Annie Oombrella, dumb with misery and terror, only dashed herself the more hopelessly against the barrier of bodies.
Even the delight of rail-riding a victim becomes monotonous in time. The many-headed sought further measures of correction and reprobation.
"Le's tar-and-feather him."
"White feathers!"
"Where'll we gettum?"
"Satkins's kosher shop on the Av'noo."
"Where's yer tar?"
This was a poser; Satkins was saved from a raid. A more practical expedient now evolved from the collective brain.
"Duck'm in the fountain!"
"_Drown_ him in the fountain!" amended an enthusiast.

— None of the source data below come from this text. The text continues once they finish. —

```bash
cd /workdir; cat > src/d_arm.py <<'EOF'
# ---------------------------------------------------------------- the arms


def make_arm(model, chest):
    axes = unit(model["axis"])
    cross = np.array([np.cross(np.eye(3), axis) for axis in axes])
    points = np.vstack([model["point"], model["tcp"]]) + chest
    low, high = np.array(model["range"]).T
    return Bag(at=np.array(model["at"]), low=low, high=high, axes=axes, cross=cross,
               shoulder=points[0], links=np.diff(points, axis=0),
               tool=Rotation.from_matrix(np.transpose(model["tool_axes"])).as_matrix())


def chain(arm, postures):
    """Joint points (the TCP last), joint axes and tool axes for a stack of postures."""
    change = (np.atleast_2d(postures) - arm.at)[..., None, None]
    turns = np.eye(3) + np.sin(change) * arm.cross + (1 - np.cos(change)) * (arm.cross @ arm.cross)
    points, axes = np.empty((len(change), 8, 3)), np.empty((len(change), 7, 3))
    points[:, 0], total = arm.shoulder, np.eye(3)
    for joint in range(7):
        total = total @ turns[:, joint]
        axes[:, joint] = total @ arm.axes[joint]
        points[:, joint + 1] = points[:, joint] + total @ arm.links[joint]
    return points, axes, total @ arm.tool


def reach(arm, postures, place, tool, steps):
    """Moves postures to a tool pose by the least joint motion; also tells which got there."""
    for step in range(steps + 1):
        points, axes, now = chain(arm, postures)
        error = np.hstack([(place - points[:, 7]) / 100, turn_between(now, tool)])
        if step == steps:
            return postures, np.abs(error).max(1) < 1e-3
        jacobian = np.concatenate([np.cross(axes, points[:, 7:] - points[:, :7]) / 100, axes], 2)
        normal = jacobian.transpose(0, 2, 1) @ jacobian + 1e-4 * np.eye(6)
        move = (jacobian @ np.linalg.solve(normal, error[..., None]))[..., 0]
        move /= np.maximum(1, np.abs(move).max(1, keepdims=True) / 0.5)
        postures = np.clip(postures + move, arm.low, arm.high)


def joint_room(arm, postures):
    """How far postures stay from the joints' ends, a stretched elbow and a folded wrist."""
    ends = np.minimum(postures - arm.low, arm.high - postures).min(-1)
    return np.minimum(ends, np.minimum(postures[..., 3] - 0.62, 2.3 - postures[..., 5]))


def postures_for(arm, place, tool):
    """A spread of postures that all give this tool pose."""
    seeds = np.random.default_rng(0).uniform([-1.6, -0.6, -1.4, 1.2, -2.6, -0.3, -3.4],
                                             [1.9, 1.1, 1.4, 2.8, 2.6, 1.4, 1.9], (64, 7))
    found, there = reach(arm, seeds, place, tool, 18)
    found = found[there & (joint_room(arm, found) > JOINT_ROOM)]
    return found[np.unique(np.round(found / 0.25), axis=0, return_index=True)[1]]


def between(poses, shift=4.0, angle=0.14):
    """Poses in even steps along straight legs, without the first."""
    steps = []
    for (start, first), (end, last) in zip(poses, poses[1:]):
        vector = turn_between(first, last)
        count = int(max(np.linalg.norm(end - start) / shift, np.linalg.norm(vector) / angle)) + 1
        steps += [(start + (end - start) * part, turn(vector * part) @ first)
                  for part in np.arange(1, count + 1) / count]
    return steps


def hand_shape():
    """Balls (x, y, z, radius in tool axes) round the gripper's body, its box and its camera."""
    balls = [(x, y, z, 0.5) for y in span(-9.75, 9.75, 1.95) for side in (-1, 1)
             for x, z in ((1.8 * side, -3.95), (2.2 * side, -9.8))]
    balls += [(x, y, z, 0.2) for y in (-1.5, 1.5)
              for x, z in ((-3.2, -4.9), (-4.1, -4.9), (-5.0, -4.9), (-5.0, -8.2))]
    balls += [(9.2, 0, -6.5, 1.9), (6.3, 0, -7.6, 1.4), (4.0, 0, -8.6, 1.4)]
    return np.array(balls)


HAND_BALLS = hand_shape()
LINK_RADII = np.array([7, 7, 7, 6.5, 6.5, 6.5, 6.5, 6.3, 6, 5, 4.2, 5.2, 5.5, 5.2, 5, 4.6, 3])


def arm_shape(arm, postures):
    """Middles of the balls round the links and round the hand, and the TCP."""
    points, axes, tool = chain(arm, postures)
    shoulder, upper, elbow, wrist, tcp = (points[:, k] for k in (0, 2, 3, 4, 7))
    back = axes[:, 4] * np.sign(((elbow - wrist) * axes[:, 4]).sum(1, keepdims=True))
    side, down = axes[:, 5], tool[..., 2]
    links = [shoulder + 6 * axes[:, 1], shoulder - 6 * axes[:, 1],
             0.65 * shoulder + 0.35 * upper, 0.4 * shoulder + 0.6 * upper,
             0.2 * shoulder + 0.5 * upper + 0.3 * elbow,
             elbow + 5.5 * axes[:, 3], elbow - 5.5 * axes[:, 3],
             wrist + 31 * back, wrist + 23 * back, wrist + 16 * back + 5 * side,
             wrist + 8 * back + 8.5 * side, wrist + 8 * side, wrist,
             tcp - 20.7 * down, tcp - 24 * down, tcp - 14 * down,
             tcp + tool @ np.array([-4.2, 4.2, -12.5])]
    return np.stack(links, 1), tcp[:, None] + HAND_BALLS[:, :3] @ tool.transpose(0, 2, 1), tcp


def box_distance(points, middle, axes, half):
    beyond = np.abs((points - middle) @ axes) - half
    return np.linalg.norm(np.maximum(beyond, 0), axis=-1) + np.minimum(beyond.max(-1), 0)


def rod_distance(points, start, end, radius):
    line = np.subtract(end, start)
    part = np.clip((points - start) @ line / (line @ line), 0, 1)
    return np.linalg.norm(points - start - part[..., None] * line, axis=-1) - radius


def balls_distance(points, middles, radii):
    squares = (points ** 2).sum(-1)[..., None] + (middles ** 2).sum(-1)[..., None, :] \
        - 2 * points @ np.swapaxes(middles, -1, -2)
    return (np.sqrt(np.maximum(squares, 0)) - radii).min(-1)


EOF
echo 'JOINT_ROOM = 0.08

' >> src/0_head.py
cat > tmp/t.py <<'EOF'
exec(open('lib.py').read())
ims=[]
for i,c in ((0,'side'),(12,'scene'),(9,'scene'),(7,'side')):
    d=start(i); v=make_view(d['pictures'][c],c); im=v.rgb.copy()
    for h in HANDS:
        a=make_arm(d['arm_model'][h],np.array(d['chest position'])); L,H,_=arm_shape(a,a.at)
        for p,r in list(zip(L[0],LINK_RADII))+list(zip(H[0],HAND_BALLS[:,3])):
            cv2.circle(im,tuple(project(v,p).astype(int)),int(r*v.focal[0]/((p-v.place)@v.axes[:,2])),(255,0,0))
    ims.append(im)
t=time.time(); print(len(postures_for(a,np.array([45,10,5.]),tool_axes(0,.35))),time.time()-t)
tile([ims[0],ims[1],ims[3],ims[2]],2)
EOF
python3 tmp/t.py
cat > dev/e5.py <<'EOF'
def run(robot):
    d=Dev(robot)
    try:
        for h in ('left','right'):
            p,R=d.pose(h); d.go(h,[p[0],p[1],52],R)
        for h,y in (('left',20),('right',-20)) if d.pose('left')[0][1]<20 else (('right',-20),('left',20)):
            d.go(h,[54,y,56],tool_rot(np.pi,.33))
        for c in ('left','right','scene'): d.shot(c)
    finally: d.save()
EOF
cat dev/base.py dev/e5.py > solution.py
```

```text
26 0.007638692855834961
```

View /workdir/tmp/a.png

Whooping with delight, the mob turned toward the gate. This was becoming dangerous. That there was no real intent to drown the unfortunate umbrella-mender I was well satisfied. But mob intent is subject to mob impulse. If they once got him into the water, the temptation of the playful to push his head under just once more might be too strong. Plainly the time was ripe for intervention.
Owing to some enthusiastically concerted but ill-directed engineering, the scantling with its human burden had jammed crosswise of the posts. Now, if ever, was the opportunity for eloquence of dissuasion.

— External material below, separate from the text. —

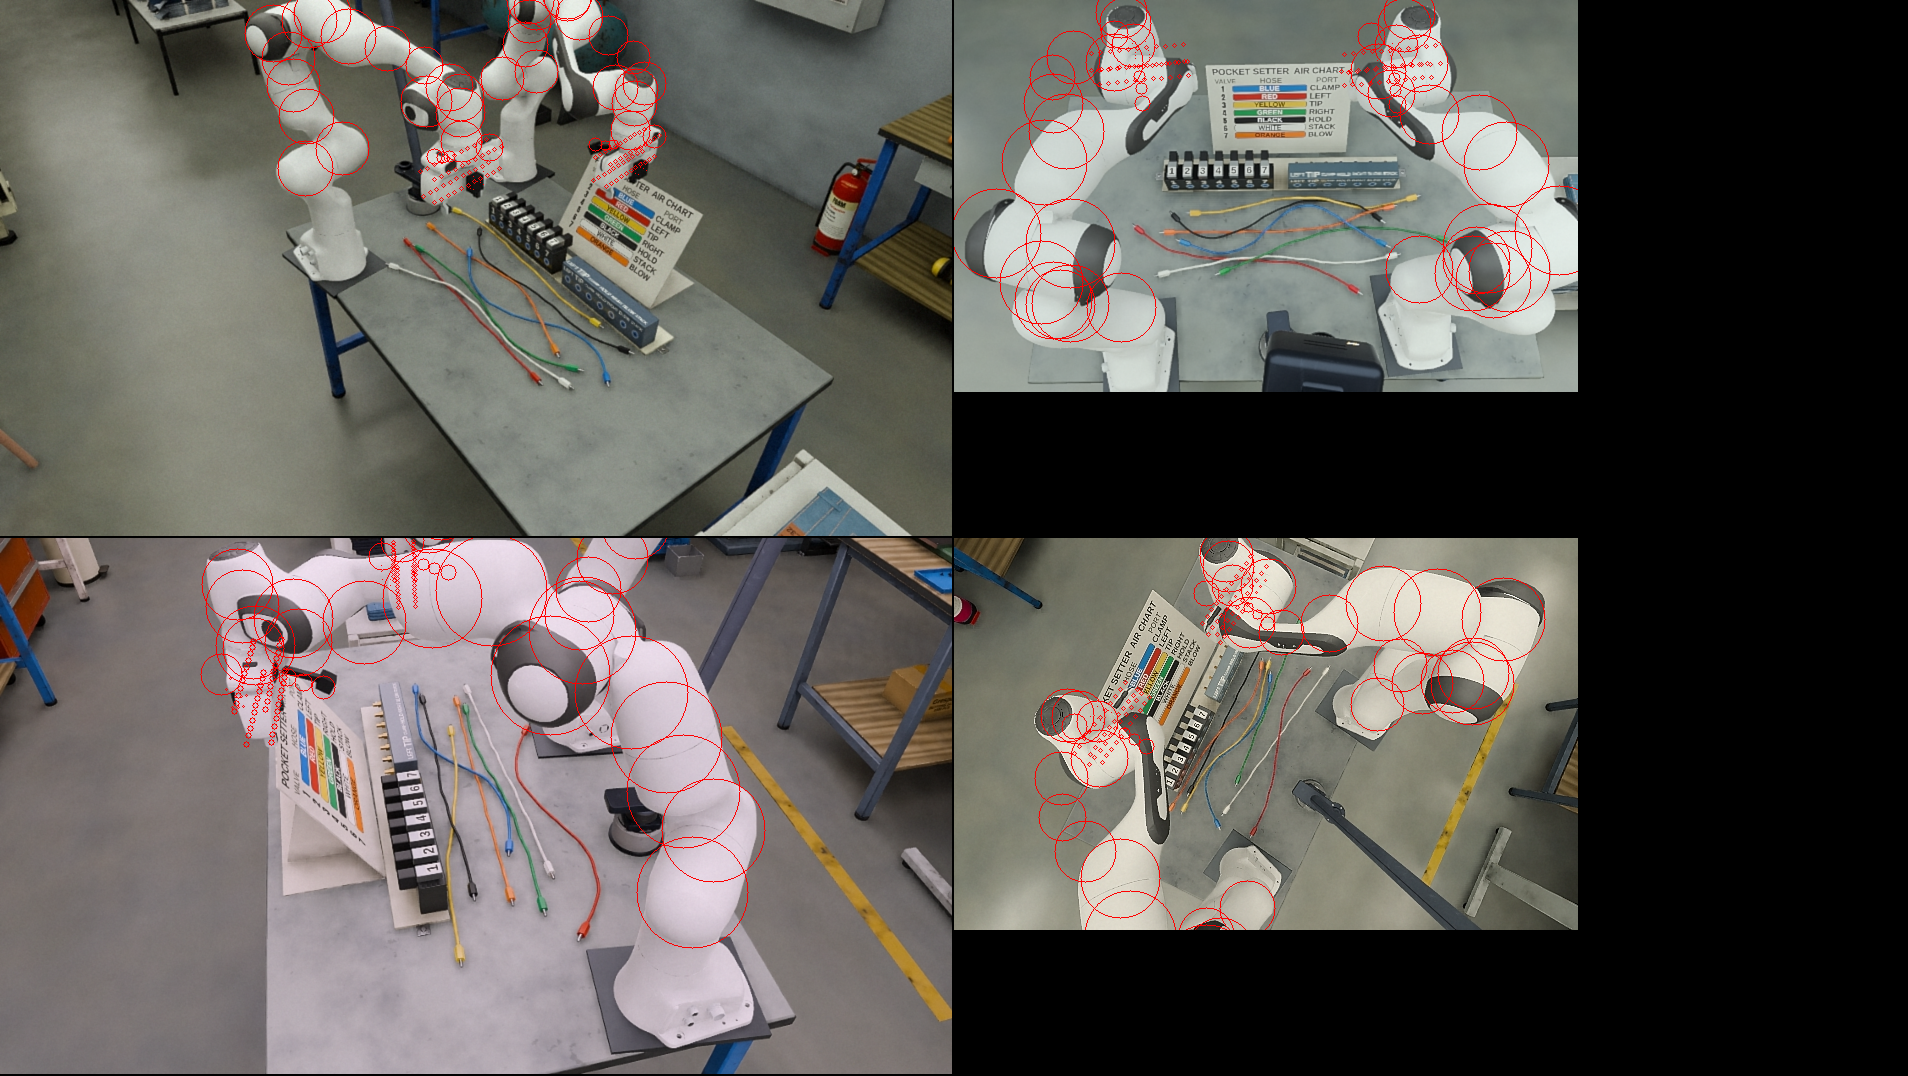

For the heroic rôle of Horatius at the Bridge I am ill-fitted both by temperament and the fullness of years. Nevertheless, I advanced into the imminent deadly breach and raised the appeal to reason.
The result was unsatisfactory. Some hooted. Others laughed.
"Never mind the Dominie," yelled Inky Mike, laying hold of the rail by an end and hauling it around. "He don't mean nothin'."
Old bones are no match for young barbarism. The rush through the gate brushed me aside like a feather. I saw the tragi-comic parade go by, as I leaned against a supporting tree: the advance guard of clamorous urchins, the rail-bearers, the white-faced figure of Plooie, jolted aloft, bleeding but calm, self-forgetful, and still calling out reassurances to his wife; the jostling rabble, and upon the edge of it a frantic woman, clawing, sobbing, imploring. On they swept. I listened for the splash.
It did not come.
A lion had risen in the path. To be more accurate, a lioness. To my unsuccessful rôle of Horatius, a Horatia better fitted for the fray had succeeded, in the austere and superb person of Madame Rachel Pinckney Pemberton Tallafferr, aforetime of the sovereign State of Virginia.
Where all my eloquence had failed, she checked that joyously anticipative rabble by the simple query, set in the chillest and most peremptory of aristocratic tones, as to what they were doing.
I like to think--the Bonnie Lassie says that I am flattering myself thereby--that it was the momentary halt caused by my abortive effort to hold the gate, which gave time for a greater than my humble self to intervene.
Madame Tallafferr, in the glory of black silk, the Pinckney lace, the Pemberton diamond, and accompanied by that fat relic of slavery, Black Sally, had been taking the air genteelly on a bench when the disturbance grated upon her sensitive ear.
"What is that rabble about, Sally?" she inquired.